Que el Excelentísimo Ayuntamiento de Girona haya decidido que los contenedores de basura orgánica estén sellados con candado, para evitar que los muy necesitados hurguen en ellos a la búsqueda de algo que llevarse al estómago, es una medida adecuada. Razones de higiene y salubridad elemental parecen aconsejarlo.
No está bien que la gente hurgue entre la basura y mucho menos que se la coma, puede contraer todo tipo de infecciones estomacales y, lo que es peor, inundar las salas de urgencia de los hospitales como consecuencia.
En compensación, probos empleados de supermercados y restaurantes ofrecerán a los marginados los comestibles a punto de putrefacción en impolutas bandejas con solo solicitarlos. ¡Y una higa!
Por otra parte, nuestro Gobierno, que piensa en todo, después de haber retirado la atención médica ordinaria a los “sin papeles”, ahora ha reparado en que entre ellos quizá exista un nicho de negocio (antes de que lleguen al nicho normal y corriente) y está ideando una especie de seguro (algo más de 700 euros anuales) mediante el cual podrían regresar a urgencias cuando les diera el ‘apretón’ como consecuencia del servicio de ‘catering’ del primer párrafo.
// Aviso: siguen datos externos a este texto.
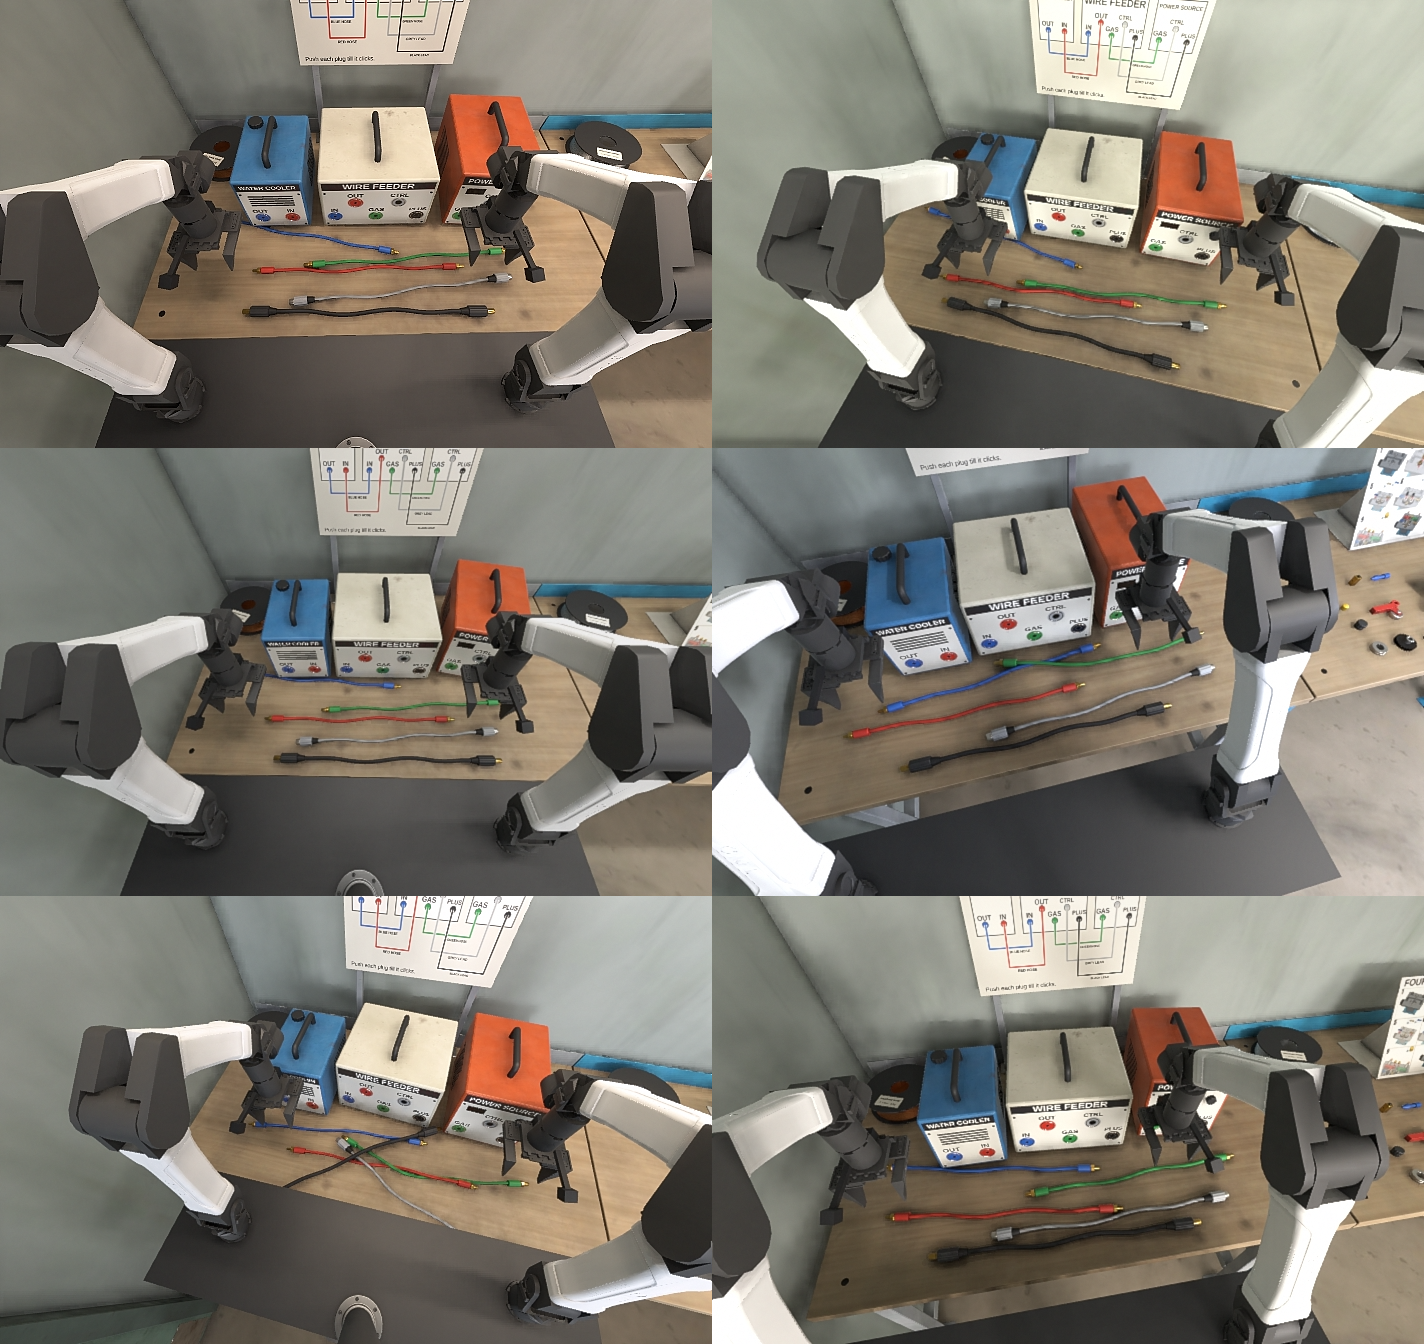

A estos desvelos políticos por los desfavorecidos de la fortuna debemos añadir un gran acierto del Excelentísimo Ayuntamiento de Madrid: si le pillan a usted bebiéndose pacíficamente una ‘mau’ en el banco de su calle (al lado de una terraza en la que otros ciudadanos hacen lo mismo, pagando 4 euros), le cobran 600.
Genial. Usted podrá sentirse por un instante don Amancio Ortega al pagar la cerveza más cara del mundo. Además, si usted es menor de edad le hacen un notable descuento: son 500.
La solución a la crisis económica tiene estos efectos niveladores en la sociedad, los más pobres tendrán servicio de cátering, seguro sanitario, y sus cervezas bajo el cielo velazqueño de Madrid tendrán más valor que un Chateau Lafitte degustado en Le Meurice de París.